Not sure if this is a Mac only app.

Good luck.

SpringHeeledJack
30th Jun 2020, 16:42
Thanks for the replies chaps. I'm on a Mac, so the Better Finder is probably the way to go. I've been using their Renamer app on and off since a few years and have been very happy with it's simple efficiency.

I'm still none the wiser how the EXIF data on the photos changed from their original though, my technical knowledge wouldn't have allowed me to knowingly muck around with the inner workings.

Ray_Y
16th Jul 2020, 20:11
Thanks for the replies chaps. I'm on a Mac, so the Better Finder is probably the way to go. I've been using their Renamer app on and off since a few years and have been very happy with it's simple efficiency.

I'm still none the wiser how the EXIF data on the photos changed from their original though, my technical knowledge wouldn't have allowed me to knowingly muck around with the inner workings.

Don't know the MAC, but EXIF data shouldn't been affected from bugs/events from the Computer Operating System and the storage file system. So that looks like a Picture Management Tool had some unwelcomed effect.

SpringHeeledJack
17th Jul 2020, 11:29
In this case no picture management tool was involved, but along the way something happened.

By chance, another conundrum. I downloaded all my iPhone photos onto an external HD last October to free up space on my phone to take further photos.
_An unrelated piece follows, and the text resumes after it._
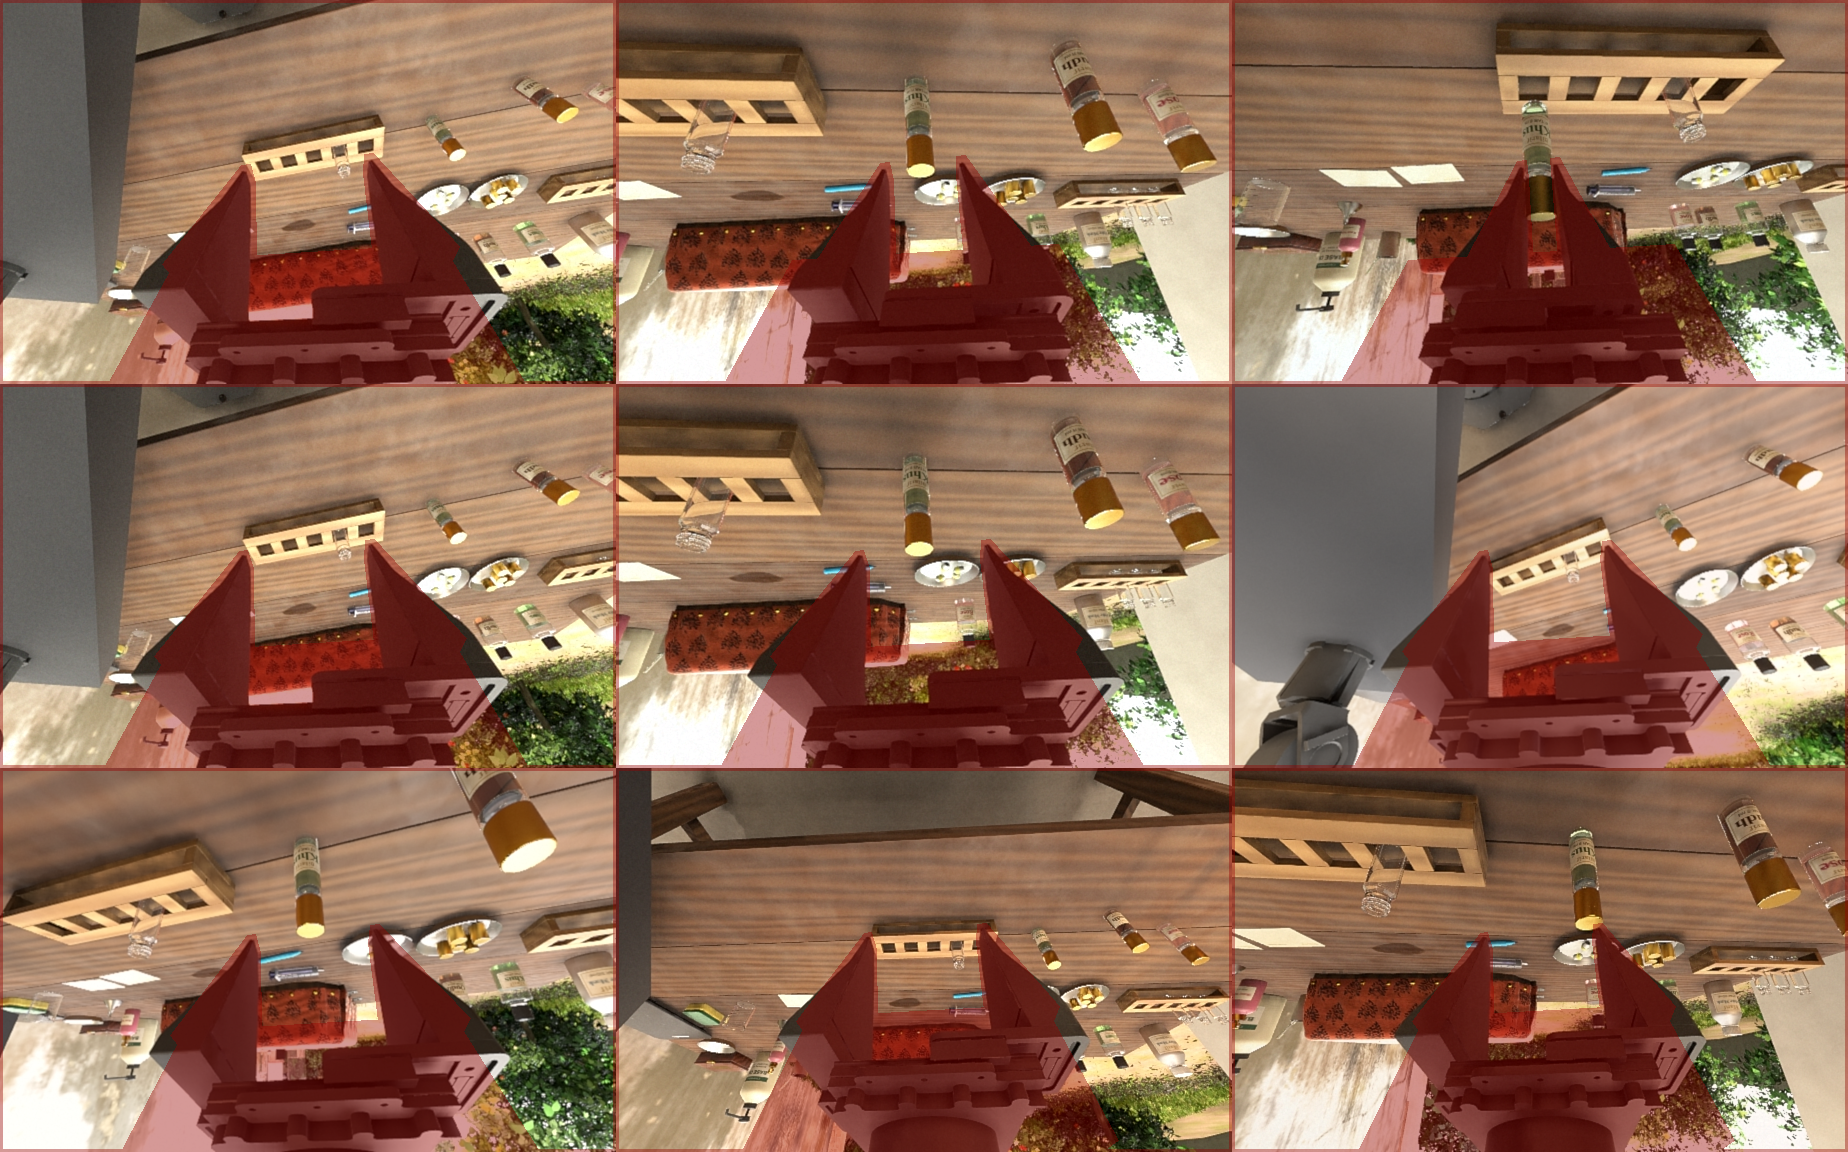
On looking at them recently, they all have the exif date of 5th October 2019, which must have been the date I transferred then to the external HD. Before this they were all in a normal date/time order. I did nothing knowingly, yet now they're all the same date! Anyone have any ideas ?

Tocsin
17th Jul 2020, 17:02
In this case no picture management tool was involved, but along the way something happened.

By chance, another conundrum. I downloaded all my iPhone photos onto an external HD last October to free up space on my phone to take further photos. On looking at them recently, they all have the exif date of 5th October 2019, which must have been the date I transferred then to the external HD. Before this they were all in a normal date/time order. I did nothing knowingly, yet now they're all the same date! Anyone have any ideas ?

Windows guy here, so may just be a tangent... when copied to the external drive, the 'created date' would be the date each file on the drive was created (5 Oct), but the 'last modified date' should retain the original date(s). Which date is being displayed, I wonder?

Ray_Y
18th Jul 2020, 08:43
Windows guy here, so may just be a tangent... when copied to the external drive, the 'created date' would be the date each file on the drive was created (5 Oct), but the 'last modified date' should retain the original date(s). Which date is being displayed, I wonder?

Looks like the Apple platform is different. Windows takes care of the external info of a file and works with those - like the ones you mentioned. EXIF data created by a camera are treated as payload data and left alone by Windows. IIRC Windows can display them but not change them. You need authoring software for this.

On Apple, EXIF data is to be manipulated? Without user consent? iphone copy to external HDD manipulates EXIF timestamps "photo taken at ..."?? Hard to believe. I don't know if SpringHeeledJack is trapped in this now, but good to know for future. And worth a thought if "Backup" handles dates differently from "move" or "copy".

SpringHeeledJack
18th Jul 2020, 10:16
Thanks for the replies gents. The 'created' and 'modified' dates are exactly the same, so they've been changed along the way it would seem...

Tocsin
18th Jul 2020, 16:43
The only other thing I can think of, and it's heavily manual, is Jeffrey's image metadata viewer (google that - should be the first link). Shows all available data for an image (web or local). Site is heavily into capchas, though!